平成21年度 諮問第13号/答申(2017年4月14日更新)

諮問第13号における答申内容

「公有地拡大推進法に係る届出書」の一部非公開処分に対する異議申立てに関する答申
(諮問第13号)
○情報公開請求に係る不服申立諮問書に対する情報公開・個人情報保護審査会の答申

  「平成21年7月16日牛久市甲第2658号公開決定に対する異議申立に対し、本件異議申立に係る情報は公開すべきものと思料する。」

  本件諮問は、牛久市が、異議申立人から平成21年6月25日付けで請求のあった、「小坂城址に係る地権者の公有地拡大推進法に係る届出書の写し」(以下、「本件文書」という。)の情報公開につき、平成21年7月16日牛久市甲第2658号公開決定(以下、「本件決定」という。)により、譲渡予定価格部分を非公開としたことに対して、異議申立人より本件異議申立がなされたことによるものである。
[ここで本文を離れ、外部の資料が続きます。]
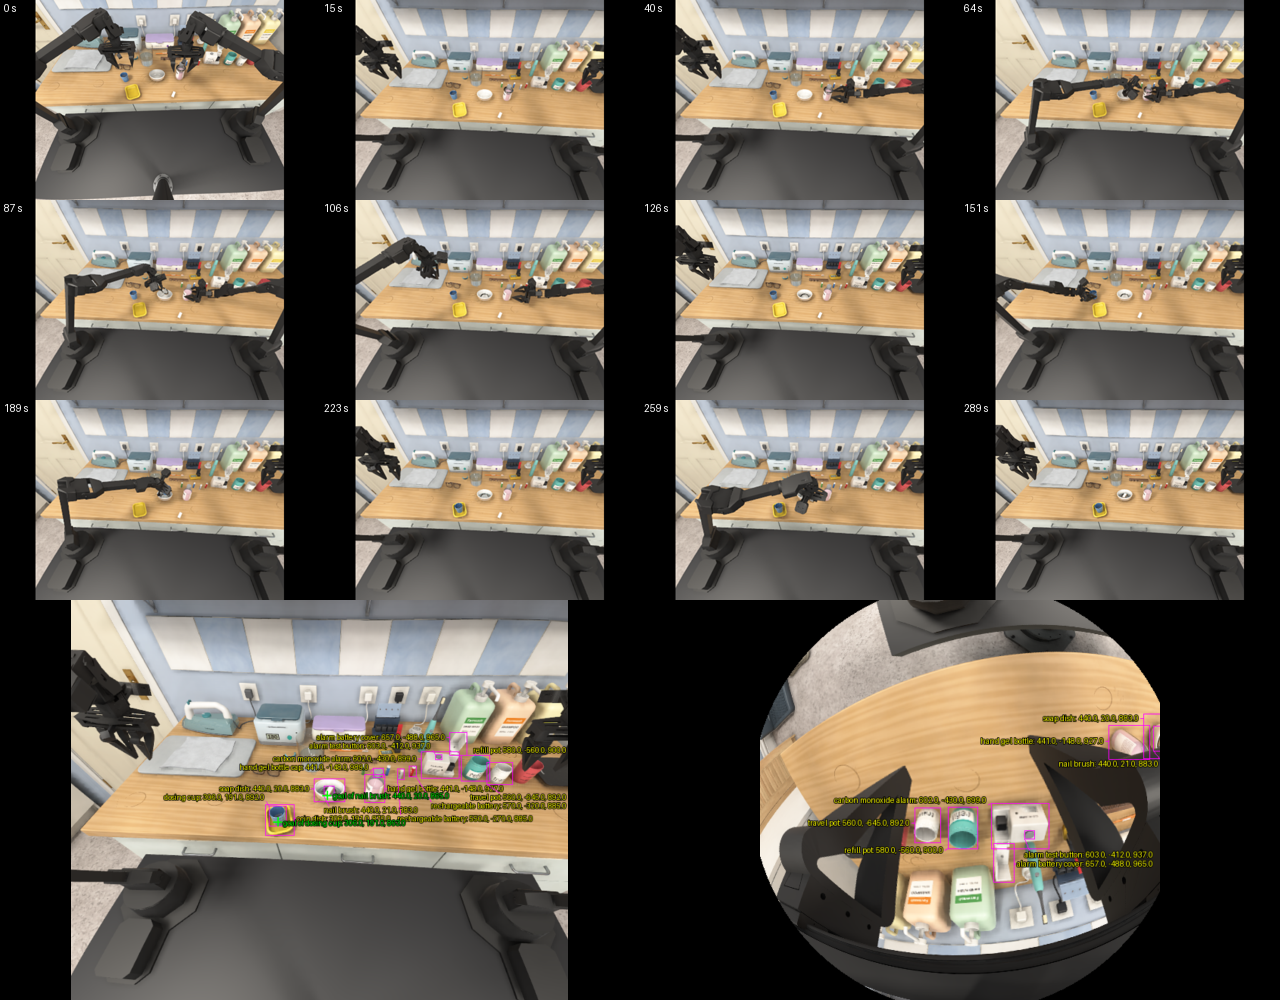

  当審査会は、関係資料及び関係法令を慎重に検討し、かつ議論を尽くした結果、本件文書における譲渡予定価格情報は、関係者の個人的利益に対して十分配慮すべきであるとの牛久市の判断にも一定の合理性が認められるものの、本件文書及び本件文書中における本件譲渡予定価格の法的性格、並びに公有地拡大推進法及び牛久市における情報公開制度の基本的趣旨に鑑みれば、異議申立人による本件異議申立には理由があり、また市政運営の透明性確保のためにも、本件譲渡予定価格情報は、公開すべきものと思料する、との結論に達した。

  その理由は、以下に述べるとおりである。

  一般に、不動産の譲渡価格は、不動産が財産としての個別性を極めて強く持ち、かつ、関係者間における諸般の事情が複雑に絡みあって決定されるため、関係者の個人的利益を保護する必要性が極めて高く、法令上特に要請されていない限り、当該情報を第三者に開示することは、法令上も社会的にも予定されていないということができる。また、このことは、関係者が個人である場合はもちろん、業として不動産の売買等を反復継続して行う事業会社であっても、事情が異ならないと考えられる。

  従って、牛久市が本件決定において、本件譲渡予定価格情報を非公開としたことは、本件文書中に記載された不動産の当事者である私人の個人的利益の保護に配慮した結果であるということができ、その判断には一定の合理性が認められる。

  しかしながら、本件文書における本件譲渡予定価格情報については、上記の一般論のみならず、同時に以下の事情を併せ考慮する必要がある。

  第一に、本件文書は公有地拡大推進法の規定に基づき、牛久市に届け出られた文書であって、そこに記載された情報は、本質的に、牛久市の市政に関係する、牛久市が取得し、牛久市の責任において管理されるものである。従って、本件譲渡予定価格が、本件文書に記載された私人間の契約に関係するものとしても、「牛久市がどのような情報を把握したうえで市政を運営しているか」という観点を、情報公開決定に際して加味する必要がある。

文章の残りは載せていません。